Paper: https://arxiv.org/abs/1811.02378
Data: http://desdr-server.ncsa.illinois.edu/despublic/sn_files/y3/tar_files/02-DATA_PHOTOMETRY.tar.gz

Brout et al.

Light curve fit parameters

Paper: https://arxiv.org/abs/1811.02377

Data: http://desdr-server.ncsa.illinois.edu/despublic/sn_files/y3/tar_files/04-BBCFITS.tar.gz

DES Collaboration et al.

Cosmological constraints

Paper: https://arxiv.org/abs/1811.02374

Data: http://desdr-server.ncsa.illinois.edu/despublic/sn_files/y3/tar_files/05-COSMOLOGY.tar.gz

The entire data release to reproduce DES Collaboration et al. can be found here: https://des.ncsa.illinois.edu/releases/sn


Data from GW170817 (Neutron Star GW event)

Soares-Santos et al, Cowperthwaite et al.

The dataset used is available for those who wish to write their own follow up papers.
Data access:

Lightcurve Data: lightcurve_mrt_v4.txt
Kilonova data: kn_data_v2.tar

Use of these datasets should include citations to the Cowperthwaite et al. and Soares-Santos et al. papers.

Scolnic et al.

From the simulation paper (https://arxiv.org/abs/1710.05845)
SED time series that has been warped to match the photometry. It is important to note that these SEDs are not spectral data, nor are they spectral models. They are empirically warped so that synthetic photometry matches the photometric data.

DECAMGemini.SED


Acknowledgments in Publications

We request that all papers that use DES public data include the acknowledgement below. In addition, we would appreciate if authors of all such papers would cite the following papers where appropriate:

DR1

The Dark Energy Survey Data Release 1, DES Collaboration (2018)
The Dark Energy Survey Image Processing Pipeline, E. Morganson, et al. (2018)
The Dark Energy Camera, B. Flaugher, et al, AJ, 150, 150 (2015)

Acknowledgement

This project used public archival data from the Dark Energy Survey (DES).
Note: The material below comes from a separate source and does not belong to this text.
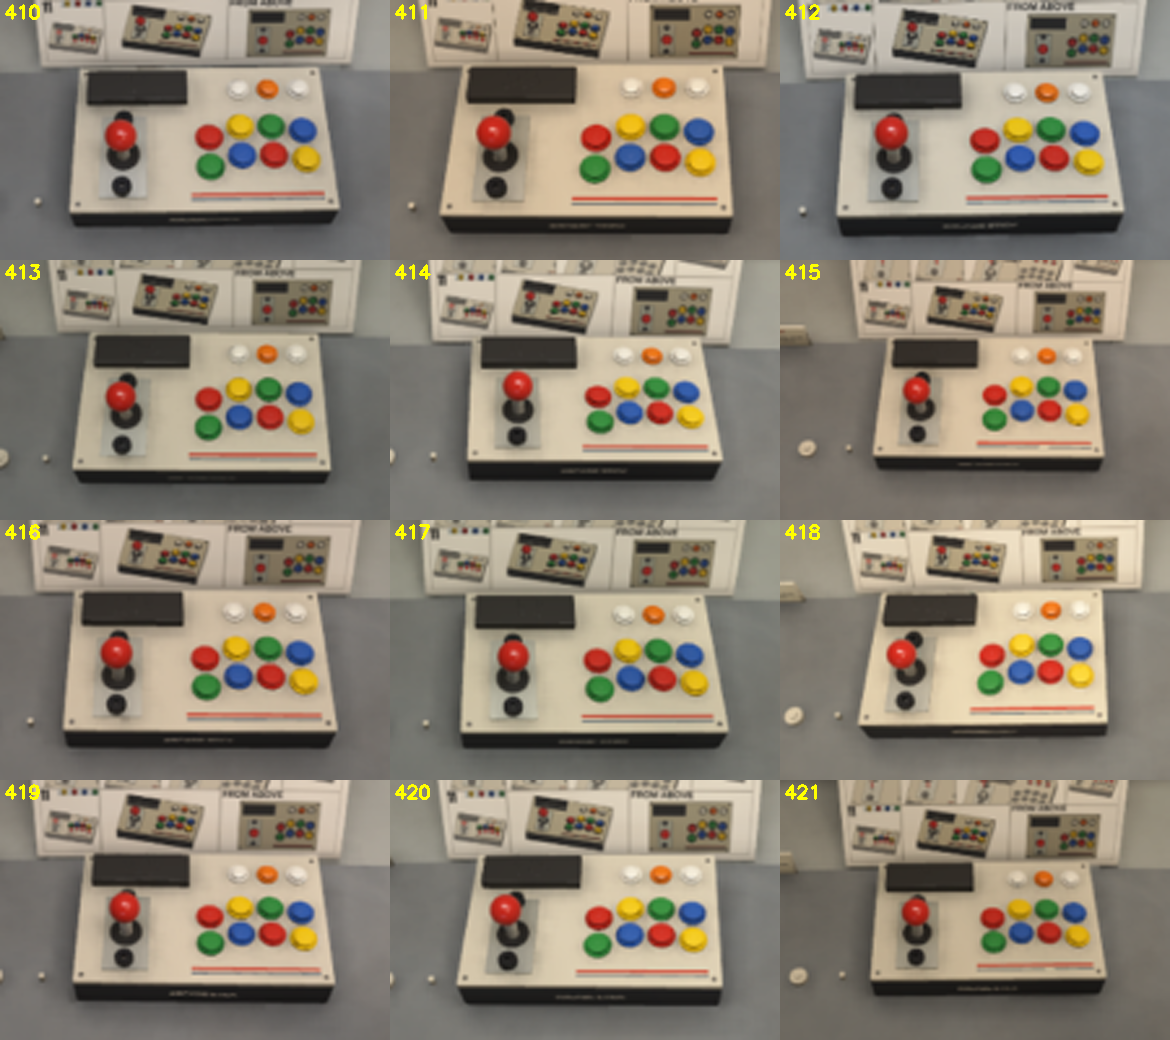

Funding for the DES Projects has been provided by the U.S. Department of Energy, the U.S. National Science Foundation, the Ministry of Science and Education of Spain, the Science and Technology Facilities Council of the United Kingdom, the Higher Education Funding Council for England, the National Center for Supercomputing Applications at the University of Illinois at Urbana–Champaign, the Kavli Institute of Cosmological Physics at the University of Chicago, the Center for Cosmology and Astro-Particle Physics at the Ohio State University, the Mitchell Institute for Fundamental Physics and Astronomy at Texas A&M University, Financiadora de Estudos e Projetos, Fundação Carlos Chagas Filho de Amparo à Pesquisa do Estado do Rio de Janeiro, Conselho Nacional de Desenvolvimento Científico e Tecnológico and the Ministério da Ciência, Tecnologia e Inovação, the Deutsche Forschungsgemeinschaft and the Collaborating Institutions in the Dark Energy Survey.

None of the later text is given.